My Glass Terrace the Hinterland by Bonnie Jean Michalski
Published by anUncagededition

Fourteen of Michalski’s poems are framed by lines from Yeats’ Three Things: “Sang a bone upon the shore” and “A bone wave-whitened and dried in the wind.” Each poem becomes a word-window showing something on the glass, on the ledge, against the pane, near the frame, behind the glass.

"A bone wave-whitened and dried in the wind.

blends polymer with glass and finds
a durability how the window can angle
out to create a barrier that feels metrical
had the first know tension between
design and outlying use value yet
bad form begot bad form and a token
to place oneself inside of success channels"

The repetitious Yeats’ lines creates a space to engage with each of Michalski's word-windows.
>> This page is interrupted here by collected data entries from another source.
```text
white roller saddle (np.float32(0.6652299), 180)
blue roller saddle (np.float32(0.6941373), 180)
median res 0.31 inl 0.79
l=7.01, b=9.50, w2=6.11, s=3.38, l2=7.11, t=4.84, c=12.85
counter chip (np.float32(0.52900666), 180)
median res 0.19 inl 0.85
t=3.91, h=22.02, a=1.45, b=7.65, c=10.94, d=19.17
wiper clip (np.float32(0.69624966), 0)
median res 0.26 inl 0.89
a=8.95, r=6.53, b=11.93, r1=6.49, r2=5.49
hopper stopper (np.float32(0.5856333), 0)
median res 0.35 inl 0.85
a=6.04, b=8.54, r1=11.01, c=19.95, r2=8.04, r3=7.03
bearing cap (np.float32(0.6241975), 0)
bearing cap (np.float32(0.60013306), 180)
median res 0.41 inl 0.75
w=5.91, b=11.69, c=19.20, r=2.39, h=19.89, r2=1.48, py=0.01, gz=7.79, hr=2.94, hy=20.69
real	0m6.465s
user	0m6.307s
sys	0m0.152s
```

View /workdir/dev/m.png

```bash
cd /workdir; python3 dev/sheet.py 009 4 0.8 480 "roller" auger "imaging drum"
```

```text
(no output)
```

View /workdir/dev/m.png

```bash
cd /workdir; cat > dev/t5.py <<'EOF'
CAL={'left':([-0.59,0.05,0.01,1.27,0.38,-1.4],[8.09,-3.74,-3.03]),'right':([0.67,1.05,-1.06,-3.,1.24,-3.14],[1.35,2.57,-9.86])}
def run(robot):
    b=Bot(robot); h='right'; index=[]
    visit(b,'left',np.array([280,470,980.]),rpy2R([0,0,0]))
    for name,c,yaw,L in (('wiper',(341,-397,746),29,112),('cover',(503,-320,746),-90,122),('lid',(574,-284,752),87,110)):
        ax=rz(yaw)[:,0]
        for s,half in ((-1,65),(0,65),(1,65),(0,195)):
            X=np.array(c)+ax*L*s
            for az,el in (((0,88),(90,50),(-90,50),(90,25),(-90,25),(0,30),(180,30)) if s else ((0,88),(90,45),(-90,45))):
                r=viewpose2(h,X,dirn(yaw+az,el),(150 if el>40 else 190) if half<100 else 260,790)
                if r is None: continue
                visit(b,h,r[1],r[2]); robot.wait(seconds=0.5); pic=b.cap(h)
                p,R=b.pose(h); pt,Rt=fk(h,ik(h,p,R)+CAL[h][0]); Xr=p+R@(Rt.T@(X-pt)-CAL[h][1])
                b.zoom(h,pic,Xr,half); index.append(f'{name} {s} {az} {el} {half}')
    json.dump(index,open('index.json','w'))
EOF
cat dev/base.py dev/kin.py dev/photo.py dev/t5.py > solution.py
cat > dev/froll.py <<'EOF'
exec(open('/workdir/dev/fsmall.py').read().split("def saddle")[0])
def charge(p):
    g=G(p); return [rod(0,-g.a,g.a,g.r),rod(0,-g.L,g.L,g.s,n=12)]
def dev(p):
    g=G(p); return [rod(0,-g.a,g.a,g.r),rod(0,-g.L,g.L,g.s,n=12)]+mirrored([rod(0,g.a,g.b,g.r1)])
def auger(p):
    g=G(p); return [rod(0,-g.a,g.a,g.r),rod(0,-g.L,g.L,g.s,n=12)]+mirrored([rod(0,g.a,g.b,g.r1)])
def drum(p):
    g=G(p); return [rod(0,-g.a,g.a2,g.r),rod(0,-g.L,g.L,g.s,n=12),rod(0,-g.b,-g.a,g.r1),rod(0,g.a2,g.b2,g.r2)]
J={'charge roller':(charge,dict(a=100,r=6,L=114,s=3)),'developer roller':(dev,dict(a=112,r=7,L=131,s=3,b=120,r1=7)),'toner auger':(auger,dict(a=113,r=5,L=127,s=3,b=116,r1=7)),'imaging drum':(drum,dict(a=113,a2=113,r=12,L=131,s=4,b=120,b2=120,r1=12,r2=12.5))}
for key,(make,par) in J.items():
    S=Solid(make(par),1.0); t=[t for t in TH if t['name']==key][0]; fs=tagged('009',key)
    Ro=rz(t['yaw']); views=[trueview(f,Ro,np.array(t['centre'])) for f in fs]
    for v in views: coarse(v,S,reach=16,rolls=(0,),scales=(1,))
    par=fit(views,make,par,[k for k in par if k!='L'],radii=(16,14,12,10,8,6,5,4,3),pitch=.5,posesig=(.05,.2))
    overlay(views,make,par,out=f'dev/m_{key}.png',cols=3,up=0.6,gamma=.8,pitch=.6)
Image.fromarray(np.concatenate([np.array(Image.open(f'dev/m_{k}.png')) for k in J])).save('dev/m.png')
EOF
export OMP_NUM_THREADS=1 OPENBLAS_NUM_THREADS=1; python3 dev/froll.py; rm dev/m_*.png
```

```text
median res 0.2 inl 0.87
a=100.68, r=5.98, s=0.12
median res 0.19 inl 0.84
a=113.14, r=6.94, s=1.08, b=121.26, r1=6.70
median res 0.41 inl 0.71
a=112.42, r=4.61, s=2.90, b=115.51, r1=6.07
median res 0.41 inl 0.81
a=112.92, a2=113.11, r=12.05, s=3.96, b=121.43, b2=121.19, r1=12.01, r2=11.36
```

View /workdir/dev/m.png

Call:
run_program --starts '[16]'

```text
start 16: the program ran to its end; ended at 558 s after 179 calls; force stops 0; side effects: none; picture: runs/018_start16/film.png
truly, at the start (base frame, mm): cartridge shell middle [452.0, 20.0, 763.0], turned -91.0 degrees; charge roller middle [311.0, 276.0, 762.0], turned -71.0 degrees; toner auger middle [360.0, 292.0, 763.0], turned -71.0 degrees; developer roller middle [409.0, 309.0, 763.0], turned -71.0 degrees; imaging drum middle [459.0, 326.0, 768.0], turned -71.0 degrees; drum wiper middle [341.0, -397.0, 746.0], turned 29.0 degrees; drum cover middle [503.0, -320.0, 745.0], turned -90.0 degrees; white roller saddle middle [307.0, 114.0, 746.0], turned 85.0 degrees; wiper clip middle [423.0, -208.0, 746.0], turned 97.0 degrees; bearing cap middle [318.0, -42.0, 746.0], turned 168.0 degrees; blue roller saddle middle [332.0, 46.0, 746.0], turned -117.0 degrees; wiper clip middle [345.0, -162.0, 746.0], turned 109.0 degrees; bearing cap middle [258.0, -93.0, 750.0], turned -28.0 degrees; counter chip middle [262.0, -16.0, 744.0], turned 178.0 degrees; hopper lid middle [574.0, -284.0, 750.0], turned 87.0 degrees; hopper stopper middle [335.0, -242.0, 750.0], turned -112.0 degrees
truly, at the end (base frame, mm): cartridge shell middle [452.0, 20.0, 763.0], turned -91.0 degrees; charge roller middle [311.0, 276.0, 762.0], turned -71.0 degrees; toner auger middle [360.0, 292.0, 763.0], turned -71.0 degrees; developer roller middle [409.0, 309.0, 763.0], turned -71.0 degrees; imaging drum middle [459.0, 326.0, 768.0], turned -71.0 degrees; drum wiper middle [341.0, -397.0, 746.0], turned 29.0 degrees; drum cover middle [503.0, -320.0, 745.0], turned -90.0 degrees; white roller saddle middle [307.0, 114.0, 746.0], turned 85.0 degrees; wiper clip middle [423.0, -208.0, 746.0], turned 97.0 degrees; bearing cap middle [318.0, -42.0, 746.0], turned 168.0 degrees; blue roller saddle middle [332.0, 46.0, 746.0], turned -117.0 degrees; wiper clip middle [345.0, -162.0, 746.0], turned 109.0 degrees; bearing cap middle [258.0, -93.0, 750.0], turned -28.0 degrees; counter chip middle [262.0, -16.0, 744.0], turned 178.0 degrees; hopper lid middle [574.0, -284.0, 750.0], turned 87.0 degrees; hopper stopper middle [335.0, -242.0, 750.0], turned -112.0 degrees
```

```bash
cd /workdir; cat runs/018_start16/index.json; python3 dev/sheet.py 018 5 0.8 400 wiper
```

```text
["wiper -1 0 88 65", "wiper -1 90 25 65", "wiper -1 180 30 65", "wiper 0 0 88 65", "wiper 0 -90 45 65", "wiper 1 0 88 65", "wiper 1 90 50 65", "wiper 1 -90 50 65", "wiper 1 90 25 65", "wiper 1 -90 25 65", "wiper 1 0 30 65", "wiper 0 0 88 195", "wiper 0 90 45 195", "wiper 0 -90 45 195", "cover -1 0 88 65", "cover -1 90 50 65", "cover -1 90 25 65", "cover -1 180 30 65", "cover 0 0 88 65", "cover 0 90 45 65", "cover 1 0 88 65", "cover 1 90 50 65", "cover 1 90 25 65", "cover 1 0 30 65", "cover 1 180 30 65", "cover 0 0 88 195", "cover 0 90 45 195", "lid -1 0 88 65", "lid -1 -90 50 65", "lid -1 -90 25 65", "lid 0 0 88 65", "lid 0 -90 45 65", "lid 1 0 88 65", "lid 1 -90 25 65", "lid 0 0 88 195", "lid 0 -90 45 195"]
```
These poems, we are told, belong to a larger work—worth waiting for.


Cancer Mon Amour by Kathrin Schaeppi
Published by Winterling Press (Emma Phillipps)

Written between August and December 2008 this narrative runs on and over as it suffocates in fear, frenzy, anguished love for a friend diagnosed with ovarian cancer. In a staccatto-flood collage-narrative connected by dots (pearls, ovaries) and divided by the pause of now (now gone) the mixed-states of a carer surface.

“ ... · tea after chemo · after three days the effects of cortisone wane · then sensing what lies below · then driving to the country to buy hats · making faces at mirrors · several · i bought a brown one · mochabittersweet · tear-soaked crystal sharp joy · ...”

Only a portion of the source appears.